Date of Award

Spring 2008

Document Type


Degree Name

Doctor of Philosophy (PhD)


Biomedical Engineering

First Advisor

Steven A. Jones


There is an ever-increasing awareness that the field of tissue engineering offers many potential solutions to clinical problems. While advances along these lines have been made, the design and implementation of an "off the shelf" tissue is yet to be realized. Thus, the objectives of this work were largely aimed at the design and fabrication of biocompatible, bioactive structures which could be integrated into existing biomaterial products.

The electrostatic layer-by-layer (LbL) self-assembly technique was used to incorporate biologically relevant molecules within controlled release systems, cell culture platforms, and 3-D cellular capsules. Two delivery systems were investigated to determine the release of a model drug, dexamethasone (DEX). In the first system, nanothin polyelectrolyte (PE) layers were applied to the micronized drug crystals as a diffusion barrier. In the second system, DEX was physically entrapped within calcium alginate microspheres which were further modified with PE layers. The fabrication of cell culture platforms functionalized with nanothin layers of PEs, TiO2 nanoparticles, and the growth factor TGFβ1 was achieved through ultrasonic nebulization. Finally, individual cellular capsules were fabricated by elaborating the LbL process on mesenchymal stem cell and human dermal fibroblast templates.
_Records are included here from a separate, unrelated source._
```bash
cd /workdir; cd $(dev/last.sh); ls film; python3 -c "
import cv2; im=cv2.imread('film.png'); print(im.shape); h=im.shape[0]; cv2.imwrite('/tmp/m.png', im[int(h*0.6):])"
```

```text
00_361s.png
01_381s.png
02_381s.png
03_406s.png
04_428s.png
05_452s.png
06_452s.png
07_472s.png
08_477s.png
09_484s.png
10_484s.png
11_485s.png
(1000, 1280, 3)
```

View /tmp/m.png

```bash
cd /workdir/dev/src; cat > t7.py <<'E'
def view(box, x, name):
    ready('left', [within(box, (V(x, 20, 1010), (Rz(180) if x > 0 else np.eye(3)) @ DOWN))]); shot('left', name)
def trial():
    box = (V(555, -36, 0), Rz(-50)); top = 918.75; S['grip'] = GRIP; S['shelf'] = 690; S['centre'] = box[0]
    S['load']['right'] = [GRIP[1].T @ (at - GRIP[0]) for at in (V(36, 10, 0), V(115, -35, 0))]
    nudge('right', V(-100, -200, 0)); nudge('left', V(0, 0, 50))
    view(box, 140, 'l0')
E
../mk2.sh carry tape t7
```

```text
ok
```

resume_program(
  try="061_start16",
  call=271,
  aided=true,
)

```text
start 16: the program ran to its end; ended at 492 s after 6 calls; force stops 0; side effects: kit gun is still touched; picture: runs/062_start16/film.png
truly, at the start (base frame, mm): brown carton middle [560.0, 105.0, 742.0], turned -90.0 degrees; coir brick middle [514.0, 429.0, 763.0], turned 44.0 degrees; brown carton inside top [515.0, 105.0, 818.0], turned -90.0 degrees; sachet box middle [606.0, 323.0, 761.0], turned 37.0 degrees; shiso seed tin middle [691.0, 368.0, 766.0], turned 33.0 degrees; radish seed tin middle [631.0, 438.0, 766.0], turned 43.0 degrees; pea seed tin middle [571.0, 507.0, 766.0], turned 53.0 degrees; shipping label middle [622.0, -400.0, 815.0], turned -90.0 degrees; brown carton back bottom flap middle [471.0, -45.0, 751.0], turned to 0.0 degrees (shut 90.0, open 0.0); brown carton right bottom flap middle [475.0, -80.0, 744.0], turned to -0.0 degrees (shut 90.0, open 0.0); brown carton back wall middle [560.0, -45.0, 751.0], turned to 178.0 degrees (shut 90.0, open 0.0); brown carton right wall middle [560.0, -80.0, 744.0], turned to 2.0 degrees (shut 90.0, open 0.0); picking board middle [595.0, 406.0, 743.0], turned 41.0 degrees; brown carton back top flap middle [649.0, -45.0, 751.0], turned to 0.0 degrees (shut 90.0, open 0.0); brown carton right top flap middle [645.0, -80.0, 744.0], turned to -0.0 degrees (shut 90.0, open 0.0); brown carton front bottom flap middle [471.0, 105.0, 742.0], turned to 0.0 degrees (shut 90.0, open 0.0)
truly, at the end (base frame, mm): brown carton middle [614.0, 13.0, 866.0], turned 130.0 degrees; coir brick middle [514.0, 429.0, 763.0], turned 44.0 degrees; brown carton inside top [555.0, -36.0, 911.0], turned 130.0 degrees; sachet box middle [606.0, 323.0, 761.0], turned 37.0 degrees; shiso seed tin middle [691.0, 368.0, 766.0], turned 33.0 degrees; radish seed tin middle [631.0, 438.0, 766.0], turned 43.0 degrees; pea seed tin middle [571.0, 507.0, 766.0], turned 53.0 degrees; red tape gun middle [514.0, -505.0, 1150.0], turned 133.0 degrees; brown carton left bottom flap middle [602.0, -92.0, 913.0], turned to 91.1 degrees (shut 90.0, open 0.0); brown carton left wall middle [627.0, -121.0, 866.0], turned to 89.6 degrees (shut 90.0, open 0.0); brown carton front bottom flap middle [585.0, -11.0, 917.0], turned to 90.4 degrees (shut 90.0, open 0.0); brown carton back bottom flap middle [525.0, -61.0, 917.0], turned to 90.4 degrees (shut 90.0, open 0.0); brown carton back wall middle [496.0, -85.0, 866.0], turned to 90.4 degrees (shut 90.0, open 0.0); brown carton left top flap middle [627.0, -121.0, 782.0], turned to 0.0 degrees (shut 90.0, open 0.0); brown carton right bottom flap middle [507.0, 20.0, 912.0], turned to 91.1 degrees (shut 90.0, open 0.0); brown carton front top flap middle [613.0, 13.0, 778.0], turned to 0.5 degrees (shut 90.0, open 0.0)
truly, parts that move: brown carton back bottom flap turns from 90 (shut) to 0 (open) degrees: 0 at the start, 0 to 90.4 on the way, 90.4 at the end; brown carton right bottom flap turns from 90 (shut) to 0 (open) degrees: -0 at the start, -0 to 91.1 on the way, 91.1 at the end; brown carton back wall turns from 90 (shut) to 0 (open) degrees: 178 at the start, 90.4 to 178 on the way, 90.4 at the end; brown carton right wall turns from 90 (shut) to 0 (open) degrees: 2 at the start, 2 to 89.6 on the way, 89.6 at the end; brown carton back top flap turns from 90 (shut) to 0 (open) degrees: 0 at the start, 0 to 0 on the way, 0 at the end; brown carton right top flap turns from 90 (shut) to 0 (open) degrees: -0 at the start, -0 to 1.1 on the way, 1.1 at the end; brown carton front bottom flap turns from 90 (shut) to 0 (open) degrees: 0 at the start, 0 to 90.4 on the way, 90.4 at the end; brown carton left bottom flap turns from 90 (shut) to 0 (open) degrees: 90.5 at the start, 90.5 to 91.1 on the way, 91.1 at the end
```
Materials characterization and cell culture testing were performed as preliminary indicators of potential cytotoxicity. Release of the drug DEX was enhanced when directly templated with polyelectrolyte layers while DEX entrapment within polyelectrolyte-modified alginate microspheres reduced drug release by a factor of three. An encouraging result of in vitro cell culture assessment was the distinct change in fibrochondrocyte morphology when compared with positive and negative controls. An ultrasonic nebulizer produced 14-layered cell culture substrates containing DEX, TiO2 nanoparticles, and the growth factor TGFβ1. In comparison with traditionally dipped substrates, layer fabrication was expedited six-fold. Moreover, the positioning of TGFβ1 within the layer architecture modulated cell behavior. For example, incorporation of the growth factor as a terminal layer produced visible cellular extensions associated with enhanced adhesion of human dermal fibroblasts (HDFs) to the substrates. The final application of LbL was for production of nanothin cellular capsules. Layer fabrication onto both HDFs and mouse mesenchymal stem cells (MSCs) was demonstrated with acceptable cell tolerances although cell viability is likely affected by layer composition and encapsulation time.

The major findings of this work not only demonstrated the feasibility of the technologies, but also their ability to influence cellular behavior by exposure to specific layer chemistries and architectures. The results are extremely promising for both further fundamental research, as well as translation into products. A major obstacle is determining optimal parameters necessary to yield a given cell response. Moreover, cost effectiveness must be addressed before clinical implementation of these systems is realized. Undoubtedly, the work here provides an underpinning for the development of additional capsules, microspheres, and substrates which could ultimately be integrated to create novel, biocompatible, heterogeneous assemblies.